From a judgment in favor of defendants, plaintiff appealed to the St. Louis Court of Appeals. That court reversed the judgment. [191 S.W.2d 988.] Then, on application of defendants, we ordered the case transferred here and, in accordance with the Constitution of 1945 and our Rule 2.06, will decide it as if the appeal had come to this court direct from the trial court.

Plaintiff is curator of the estate of his mother-in-law, an insane person. Defendants are co-partners engaged in a brokerage business dealing in securities. After the suit was brought, one of the partners, Harry F. Stix, died and the case was revived against his estate. In 1929 the funds of the insane person in plaintiff's possession amounted to a little more than $4,000.00. Through his attorney plaintiff then began negotiations with an employee of defendants which culminated in the purchase by plaintiff for his ward of four notes for $1,000.00 each, being a part of an issue of notes aggregating $625,000.00, maturing at different dates and secured by a deed of trust on a hotel building, the land on which it was situate and some personal property. Defendants were apprised of the fact that the funds which plaintiff was trying to invest belonged to his insane ward. Among several securities discussed were the notes above mentioned. Defendants did not then own or have the agency for such notes, but were told that plaintiff would buy four of them if the probate judge would approve the sale. Thereafter, defendants' employee was told by the then probate judge, who has since died, that he would approve a purchase of the notes. Then defendants went [372] into the market and bought six of the $1,000.00 notes at 98½ plus accrued interest. Plaintiff's attorney filed a petition and procured an order approving the purchase and plaintiff accepted and paid for four of the notes at par, plus accrued interest. In 1932 there was a default in the payment of the notes and interest and the notes have become worthless. In 1933 plaintiff sued to recover the purchase money for his ward alleging that defendants had promised to repurchase and had refused to do so. Plaintiff recovered a verdict and judgment which was later set aside as being against the evidence. In 1941 plaintiff filed an amended petition in two counts: the first alleging a breach of contract to repurchase; the second alleging, in substance, that defendants are liable because they knew the notes were to be paid for out of the funds of an insane person and that the transaction was in violation of our statute, Section 418. [All references to statutes are to Missouri Revised Statutes 1939, and the corresponding sections of Mo. R.S.A.]

In his petition plaintiff alleged that the notes were not a legal investment under Section 418, and that both the plaintiff and defendants knew that fact.
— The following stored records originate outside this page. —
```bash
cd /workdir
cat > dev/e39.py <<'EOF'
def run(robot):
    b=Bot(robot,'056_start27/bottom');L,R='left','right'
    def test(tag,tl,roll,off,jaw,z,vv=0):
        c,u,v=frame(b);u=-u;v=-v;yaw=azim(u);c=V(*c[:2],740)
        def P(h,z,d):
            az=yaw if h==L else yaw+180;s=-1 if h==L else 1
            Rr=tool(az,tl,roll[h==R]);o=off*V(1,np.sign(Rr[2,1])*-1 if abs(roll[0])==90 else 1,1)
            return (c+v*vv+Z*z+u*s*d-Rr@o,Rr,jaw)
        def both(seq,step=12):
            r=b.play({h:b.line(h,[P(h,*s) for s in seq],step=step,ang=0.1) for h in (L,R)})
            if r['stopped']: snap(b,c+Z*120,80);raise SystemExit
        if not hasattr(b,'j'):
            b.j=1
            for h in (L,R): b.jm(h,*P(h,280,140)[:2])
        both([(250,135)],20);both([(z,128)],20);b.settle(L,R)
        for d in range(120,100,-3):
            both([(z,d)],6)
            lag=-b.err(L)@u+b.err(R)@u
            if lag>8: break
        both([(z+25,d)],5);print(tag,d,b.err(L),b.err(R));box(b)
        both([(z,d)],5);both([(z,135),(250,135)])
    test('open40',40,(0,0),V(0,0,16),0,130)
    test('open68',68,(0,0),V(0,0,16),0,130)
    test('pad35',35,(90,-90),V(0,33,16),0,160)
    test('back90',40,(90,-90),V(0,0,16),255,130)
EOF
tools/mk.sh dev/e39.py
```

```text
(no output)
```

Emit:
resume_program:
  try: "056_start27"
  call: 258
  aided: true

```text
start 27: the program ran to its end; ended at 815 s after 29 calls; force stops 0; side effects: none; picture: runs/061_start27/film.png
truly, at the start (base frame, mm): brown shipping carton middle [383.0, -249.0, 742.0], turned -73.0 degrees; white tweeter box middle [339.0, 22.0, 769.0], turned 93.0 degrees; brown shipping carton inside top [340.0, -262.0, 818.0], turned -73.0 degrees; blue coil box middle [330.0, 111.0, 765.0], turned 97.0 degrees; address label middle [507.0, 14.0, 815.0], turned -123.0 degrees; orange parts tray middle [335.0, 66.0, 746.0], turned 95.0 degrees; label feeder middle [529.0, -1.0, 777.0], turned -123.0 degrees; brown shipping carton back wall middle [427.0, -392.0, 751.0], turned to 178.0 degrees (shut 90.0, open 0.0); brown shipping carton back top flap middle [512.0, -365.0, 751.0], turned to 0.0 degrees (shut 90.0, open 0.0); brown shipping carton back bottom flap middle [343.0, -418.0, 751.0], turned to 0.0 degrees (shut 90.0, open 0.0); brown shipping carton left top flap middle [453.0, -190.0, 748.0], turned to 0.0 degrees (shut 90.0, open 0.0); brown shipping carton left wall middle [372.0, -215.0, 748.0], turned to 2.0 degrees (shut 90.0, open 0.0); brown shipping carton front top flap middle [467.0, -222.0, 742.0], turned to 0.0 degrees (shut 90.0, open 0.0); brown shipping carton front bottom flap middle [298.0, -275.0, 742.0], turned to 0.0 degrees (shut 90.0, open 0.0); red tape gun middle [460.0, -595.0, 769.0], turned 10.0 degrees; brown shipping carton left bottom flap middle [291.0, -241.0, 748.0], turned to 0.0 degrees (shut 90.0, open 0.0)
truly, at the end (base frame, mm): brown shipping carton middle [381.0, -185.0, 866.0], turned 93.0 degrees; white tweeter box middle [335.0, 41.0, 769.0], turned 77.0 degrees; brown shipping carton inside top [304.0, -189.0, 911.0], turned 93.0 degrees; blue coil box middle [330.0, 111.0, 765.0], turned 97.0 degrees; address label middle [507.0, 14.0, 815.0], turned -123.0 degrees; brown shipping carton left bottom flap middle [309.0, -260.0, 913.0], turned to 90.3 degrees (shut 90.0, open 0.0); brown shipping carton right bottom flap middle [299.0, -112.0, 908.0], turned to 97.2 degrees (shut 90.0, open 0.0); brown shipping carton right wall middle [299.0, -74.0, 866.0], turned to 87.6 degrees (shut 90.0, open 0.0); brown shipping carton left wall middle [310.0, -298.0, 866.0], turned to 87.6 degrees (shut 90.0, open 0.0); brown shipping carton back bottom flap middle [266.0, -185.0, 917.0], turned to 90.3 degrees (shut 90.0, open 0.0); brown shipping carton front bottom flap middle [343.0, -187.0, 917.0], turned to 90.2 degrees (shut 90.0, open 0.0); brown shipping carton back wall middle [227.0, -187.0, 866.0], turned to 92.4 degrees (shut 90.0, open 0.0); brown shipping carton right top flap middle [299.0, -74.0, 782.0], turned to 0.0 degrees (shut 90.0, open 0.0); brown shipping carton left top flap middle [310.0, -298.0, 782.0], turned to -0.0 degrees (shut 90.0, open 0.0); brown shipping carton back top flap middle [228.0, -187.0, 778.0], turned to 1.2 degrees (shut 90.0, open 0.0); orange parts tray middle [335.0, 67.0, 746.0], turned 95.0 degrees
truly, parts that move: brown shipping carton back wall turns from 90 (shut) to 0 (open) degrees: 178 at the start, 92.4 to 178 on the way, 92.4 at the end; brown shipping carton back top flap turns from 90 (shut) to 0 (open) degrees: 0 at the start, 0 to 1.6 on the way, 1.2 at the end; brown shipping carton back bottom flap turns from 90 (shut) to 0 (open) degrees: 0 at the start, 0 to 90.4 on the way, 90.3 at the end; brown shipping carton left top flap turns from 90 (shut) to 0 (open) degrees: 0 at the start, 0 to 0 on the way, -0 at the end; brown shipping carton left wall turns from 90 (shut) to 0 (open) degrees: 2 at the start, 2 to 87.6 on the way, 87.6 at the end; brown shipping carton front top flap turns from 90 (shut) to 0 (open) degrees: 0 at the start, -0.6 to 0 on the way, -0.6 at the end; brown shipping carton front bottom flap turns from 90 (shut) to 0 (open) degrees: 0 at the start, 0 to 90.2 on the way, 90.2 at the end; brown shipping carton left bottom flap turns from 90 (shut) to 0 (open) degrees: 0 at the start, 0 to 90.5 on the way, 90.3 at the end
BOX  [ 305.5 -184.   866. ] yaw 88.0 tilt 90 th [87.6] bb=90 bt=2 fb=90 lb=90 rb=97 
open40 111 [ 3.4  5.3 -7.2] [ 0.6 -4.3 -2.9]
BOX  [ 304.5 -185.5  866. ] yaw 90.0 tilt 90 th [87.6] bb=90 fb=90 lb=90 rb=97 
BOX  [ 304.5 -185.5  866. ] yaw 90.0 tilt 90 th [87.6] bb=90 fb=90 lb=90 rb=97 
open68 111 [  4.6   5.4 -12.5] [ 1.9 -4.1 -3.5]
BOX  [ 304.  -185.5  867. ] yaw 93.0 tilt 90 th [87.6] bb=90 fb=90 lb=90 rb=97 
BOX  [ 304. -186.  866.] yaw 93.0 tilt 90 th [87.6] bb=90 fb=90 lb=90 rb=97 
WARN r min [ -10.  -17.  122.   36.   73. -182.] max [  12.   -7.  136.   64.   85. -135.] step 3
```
The amended petition was filed more than five years after the purchase of the notes and more than one year after the publication of notice of letters in the estate of Harry F. Stix, deceased. Defendants answered by general denial and that the amended petition set up a new cause of action which is barred by the five year statute of limitation and, as to the estate of Harry F. Stix, by the one year statute of non-claim. The case was tried on the amended petition by the court without a jury. The court found the facts against plaintiff as to the first count and plaintiff concedes that the first count has dropped out of the case. As to the second count the court filed a declaration of law that the notes "were not such an investment as is authorized by Section 418," and also filed a memorandum opinion in which he found for defendants in accordance with his view of the law that defendants are not liable because they "were not the ultimate recipients of the trust fund, but acted as brokers . . ."

Section 418 provides that guardians shall "loan the money of their wards . . ., on prime real estate security, or invest it" in a certain specified manner; makes it the duty of the guardian to make, under oath, detailed reports of loans at each annual settlement; requires the court to examine the reports as soon as made and if in its opinion the security is insufficient to require additional security to be given within a specified time; if such additional security is not given the court shall require the guardian to institute suit forthwith to recover the amount due thereon and if the guardian fails to do so he and his sureties shall be liable on their bond. We construed this statute in In re Keisker's Estate, 350 Mo. 727, 168 S.W.2d 96, decided in 1943, and held that the direction to a guardian or curator to loan the funds of his ward does not authorize him to invest such funds in an existing note. Defendants in the instant case do not question the soundness of our ruling in the Keisker case, but say that defendants in 1929 could not be expected to know that this court in 1943 would so construe the statute.

Defendants further contend that they are not liable because: (1) they neither knew, nor were negligent in failing to discover, that the sale was in violation of the statute and that the trial court made no finding of such knowledge or negligence; (2) the Latin maxim "Ignorantia juris neminem excusat" is not applicable; (3) the order of the probate court approving the sale, unappealed from, is conclusive against the plaintiff; (4) the cause of action is barred by the five year statute of limitation and, as to the estate of Harry F. Stix, deceased, by the one year statute of non-claim.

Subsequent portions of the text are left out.